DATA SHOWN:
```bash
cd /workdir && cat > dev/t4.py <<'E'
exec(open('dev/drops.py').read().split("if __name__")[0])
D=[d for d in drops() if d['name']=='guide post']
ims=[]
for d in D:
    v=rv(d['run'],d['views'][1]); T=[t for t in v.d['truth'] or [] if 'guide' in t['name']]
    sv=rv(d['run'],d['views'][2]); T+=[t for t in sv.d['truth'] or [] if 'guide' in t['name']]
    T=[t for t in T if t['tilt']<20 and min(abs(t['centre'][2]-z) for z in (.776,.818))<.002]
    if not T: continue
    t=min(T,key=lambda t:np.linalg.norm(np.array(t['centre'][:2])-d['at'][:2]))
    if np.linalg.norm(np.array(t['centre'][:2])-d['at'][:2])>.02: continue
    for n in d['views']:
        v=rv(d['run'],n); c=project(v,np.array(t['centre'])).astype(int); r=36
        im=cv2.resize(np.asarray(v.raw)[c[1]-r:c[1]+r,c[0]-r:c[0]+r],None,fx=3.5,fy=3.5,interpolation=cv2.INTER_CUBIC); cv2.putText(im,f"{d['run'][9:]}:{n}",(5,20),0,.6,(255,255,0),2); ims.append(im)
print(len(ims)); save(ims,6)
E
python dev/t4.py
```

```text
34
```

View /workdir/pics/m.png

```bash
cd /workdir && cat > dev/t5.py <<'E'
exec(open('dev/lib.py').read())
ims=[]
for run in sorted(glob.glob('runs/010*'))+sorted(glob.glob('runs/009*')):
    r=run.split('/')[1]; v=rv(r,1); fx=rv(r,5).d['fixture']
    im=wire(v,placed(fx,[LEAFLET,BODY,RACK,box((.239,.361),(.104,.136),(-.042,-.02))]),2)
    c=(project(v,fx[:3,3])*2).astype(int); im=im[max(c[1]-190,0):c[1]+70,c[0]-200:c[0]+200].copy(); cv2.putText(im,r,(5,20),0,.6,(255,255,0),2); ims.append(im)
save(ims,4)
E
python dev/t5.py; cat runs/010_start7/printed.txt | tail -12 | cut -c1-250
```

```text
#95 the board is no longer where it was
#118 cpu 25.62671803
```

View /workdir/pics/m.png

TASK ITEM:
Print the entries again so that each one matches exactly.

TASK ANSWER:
```bash
cd /workdir && cat > dev/t4.py <<'E'
exec(open('dev/drops.py').read().split("if __name__")[0])
D=[d for d in drops() if d['name']=='guide post']
ims=[]
for d in D:
    v=rv(d['run'],d['views'][1]); T=[t for t in v.d['truth'] or [] if 'guide' in t['name']]
    sv=rv(d['run'],d['views'][2]); T+=[t for t in sv.d['truth'] or [] if 'guide' in t['name']]
    T=[t for t in T if t['tilt']<20 and min(abs(t['centre'][2]-z) for z in (.776,.818))<.002]
    if not T: continue
    t=min(T,key=lambda t:np.linalg.norm(np.array(t['centre'][:2])-d['at'][:2]))
    if np.linalg.norm(np.array(t['centre'][:2])-d['at'][:2])>.02: continue
    for n in d['views']:
        v=rv(d['run'],n); c=project(v,np.array(t['centre'])).astype(int); r=36
        im=cv2.resize(np.asarray(v.raw)[c[1]-r:c[1]+r,c[0]-r:c[0]+r],None,fx=3.5,fy=3.5,interpolation=cv2.INTER_CUBIC); cv2.putText(im,f"{d['run'][9:]}:{n}",(5,20),0,.6,(255,255,0),2); ims.append(im)
print(len(ims)); save(ims,6)
E
python dev/t4.py
```

```text
34
```

View /workdir/pics/m.png

```bash
cd /workdir && cat > dev/t5.py <<'E'
exec(open('dev/lib.py').read())
ims=[]
for run in sorted(glob.glob('runs/010*'))+sorted(glob.glob('runs/009*')):
    r=run.split('/')[1]; v=rv(r,1); fx=rv(r,5).d['fixture']
    im=wire(v,placed(fx,[LEAFLET,BODY,RACK,box((.239,.361),(.104,.136),(-.042,-.02))]),2)
    c=(project(v,fx[:3,3])*2).astype(int); im=im[max(c[1]-190,0):c[1]+70,c[0]-200:c[0]+200].copy(); cv2.putText(im,r,(5,20),0,.6,(255,255,0),2); ims.append(im)
save(ims,4)
E
python dev/t5.py; cat runs/010_start7/printed.txt | tail -12 | cut -c1-250
```

```text
#95 the board is no longer where it was
#118 cpu 25.62671803
```

View /workdir/pics/m.png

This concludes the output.